É ai que começa a trajetória de bravura de dona
Aracy, que enfrentou o nazismo alemão e o Estado
Novo de Getúlio Vargas. Foi quando Hitler
endureceu sua perseguição aos judeus e
aprofundou a política de eugenia e branqueamento
da Alemanha e Getúlio Vargas aderiu abertamente
às políticas de "branqueamento" no Brasil,
restringindo, em 1937 o ingresso de todos os
judeus no país, proibindo as embaixadas
brasileiras na Europa de concederem vistos. O
chefe de Aracy, o cônsul-geral do Brasil em
Hamburgo, Joaquim de Souza Ribeiro, era um
diplomata disciplinado e acatou as
determinações. Dificultava ao máximo a concessão
de vistos a judeus para não desagradar ao
embaixador e ao governo.
Aracy ignorou as determinações do Itamaraty e
criou mecanismos para conceder vistos aos
fugitivos do nazismo. Em entrevista à revista
Isto É, em 2007, o filho de Aracy, o advogado
Eduardo de Carvalho Tess contou que sua mãe
achava aquilo tudo muito injusto "com a maior
discrição, (ela) continuou a preparar os
processos de vistos para judeus, à revelia de
seus superiores", e conta como: "ela enfiava os
vistos no meio da papelada que despachava com o
cônsul-geral, que os assinava sem ver".
Eduardo Tess contou, também que a mãe
transportou, muitas vezes, judeus no porta-malas
do carro do consulado. "Eu me lembro que era um
Opel Olympia alemão. Chegou a levar uma pessoa
até a Dinamarca", disse.
João Guimarães Rosa sabia da ousadia da mulher e
a apoiava, chegando a fazer declarações contra o
regime nazista e, por isso, foi denunciado às
autoridades do Reich.
Com a Guerra, em 1942, Aracy e o marido voltaram
para o Brasil. Foi o período rico da criação
literária de Guimarães Rosa, que contou com
total apoio de Aracy nessa tarefa.
De frente com um novo período de exceção, dessa
vez a ditadura militar instalada no Brasil em
1964, Aracy mostrou novamente sua determinação
em combater as injustiças. Ajudou o jornalista e
crítico literário Franklin de Oliveira a se
exilar e, em 1968, já viúva de Guimarães Rosa,
falecido em 1967, e sob o AI-5, Aracy escondeu
em sua casa no Rio de Janeiro o cantor e
compositor Geraldo Vandré, perseguido pela
repressão política.
Nas vésperas de completar seu centenário, Aracy
começa a ser descoberta pelo povo brasileiro.

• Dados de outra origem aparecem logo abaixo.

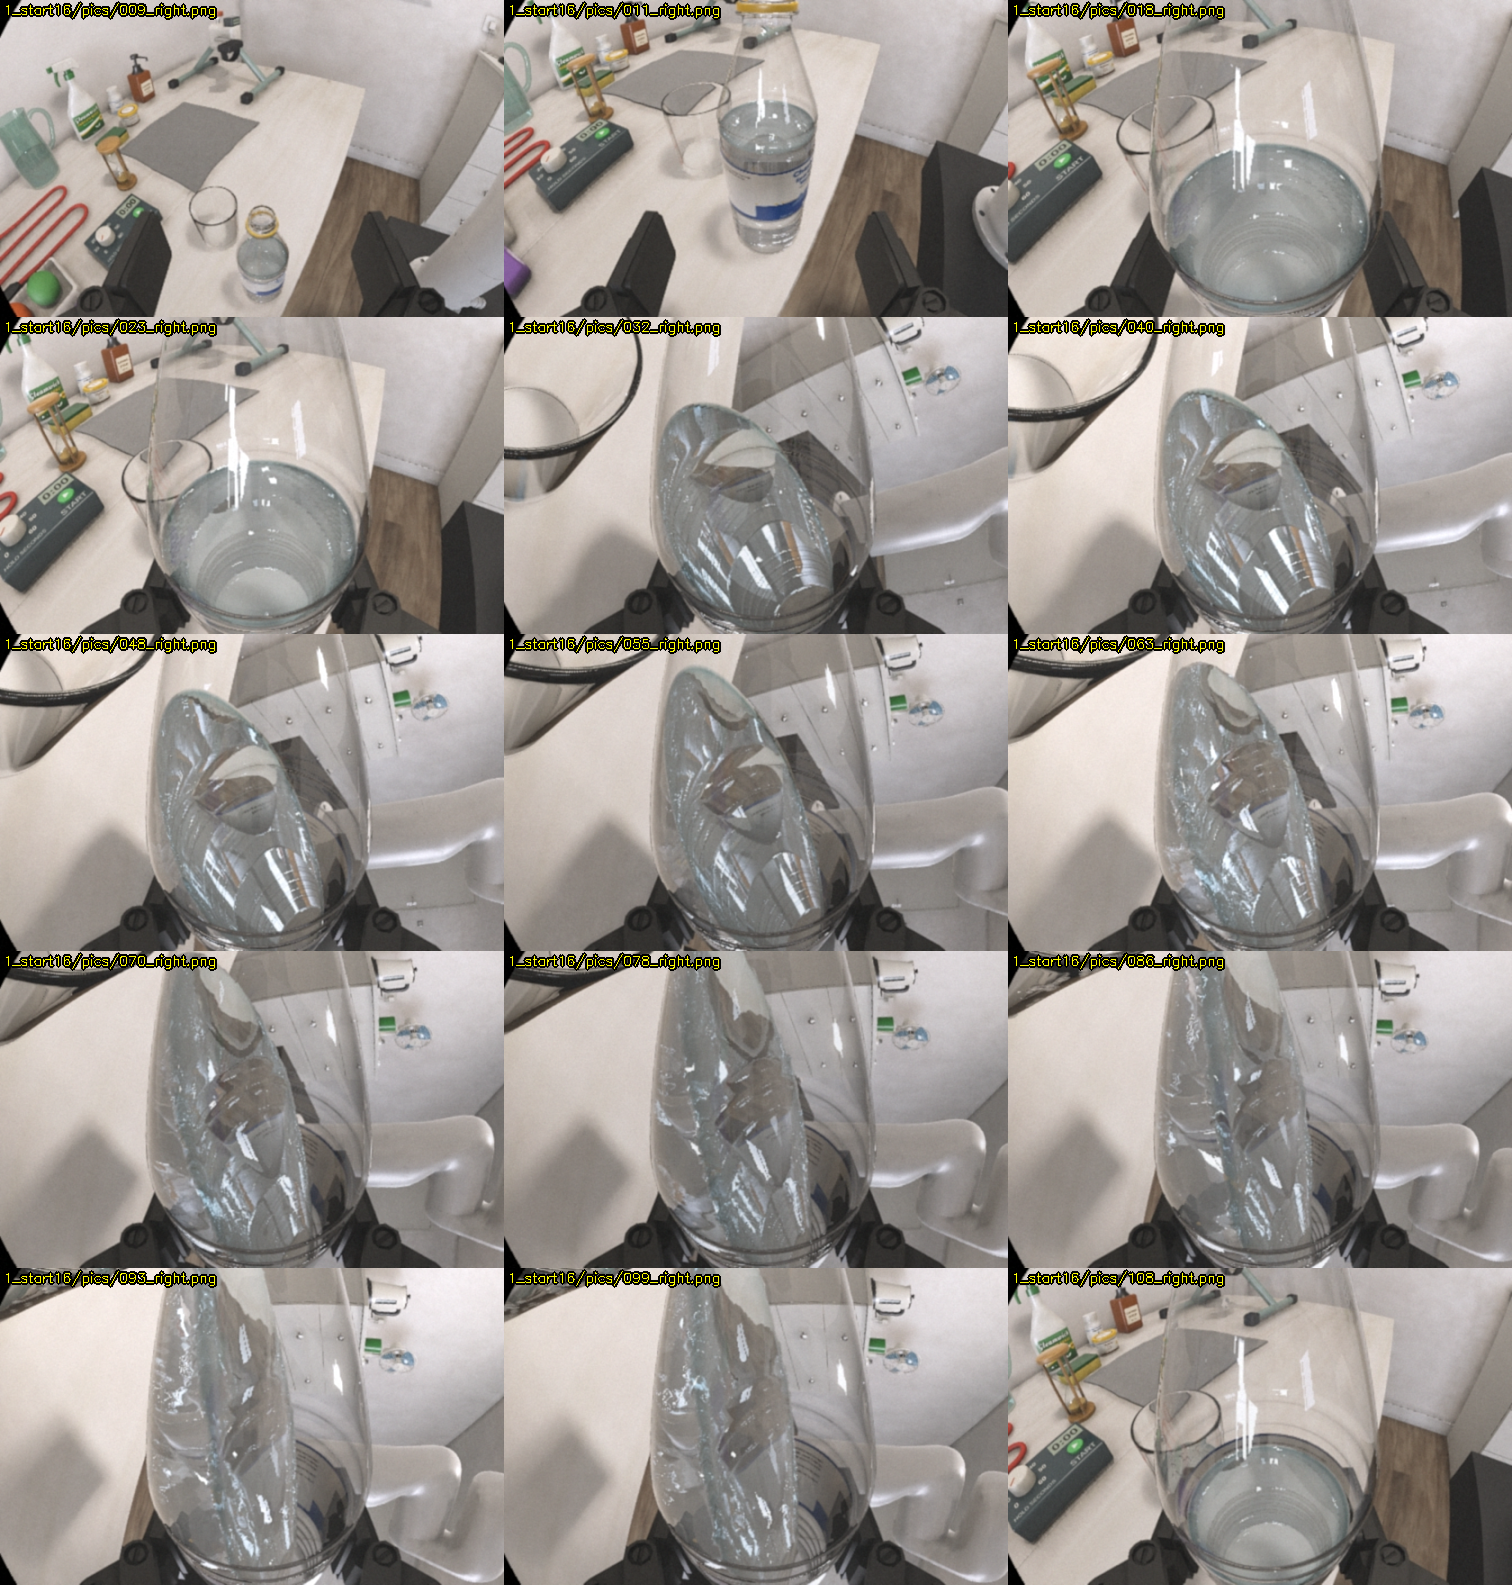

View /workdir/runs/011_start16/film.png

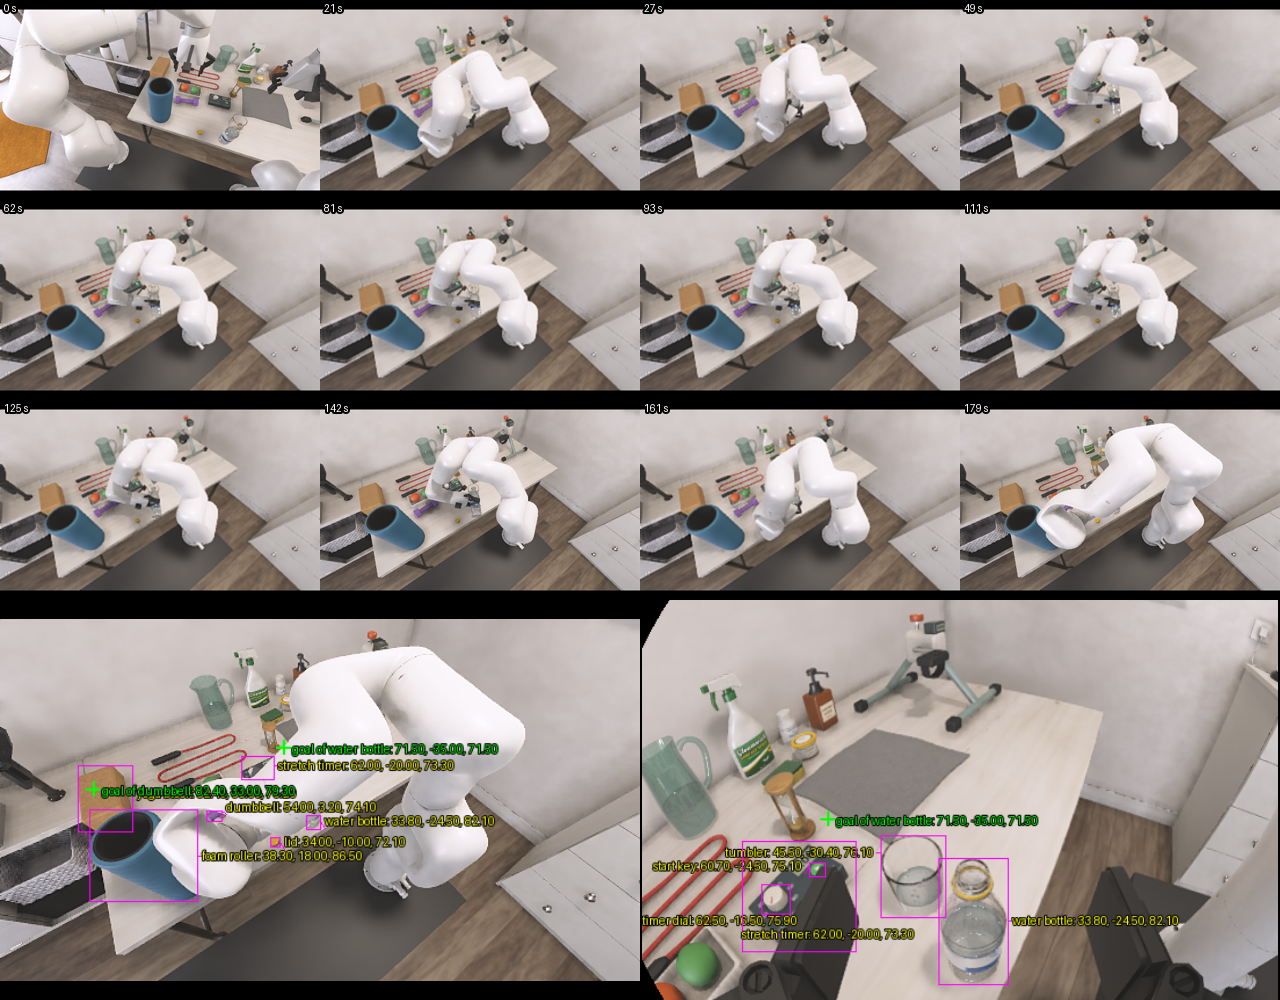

Render-lhe esta homenagem é uma reparação e uma
deferência a ela e a tantas outras mulheres que
em sua discrição e anonimato são as verdadeiras
combatentes da liberdade e da democracia.
João Guimarães Rosa, já havia o feito por nós,
em 1956, ao publicar sua obra-prima, dedicando à
Aracy o livro Grande Sertão Veredas. "A Aracy,
minha mulher, Ara, pertence esse livro".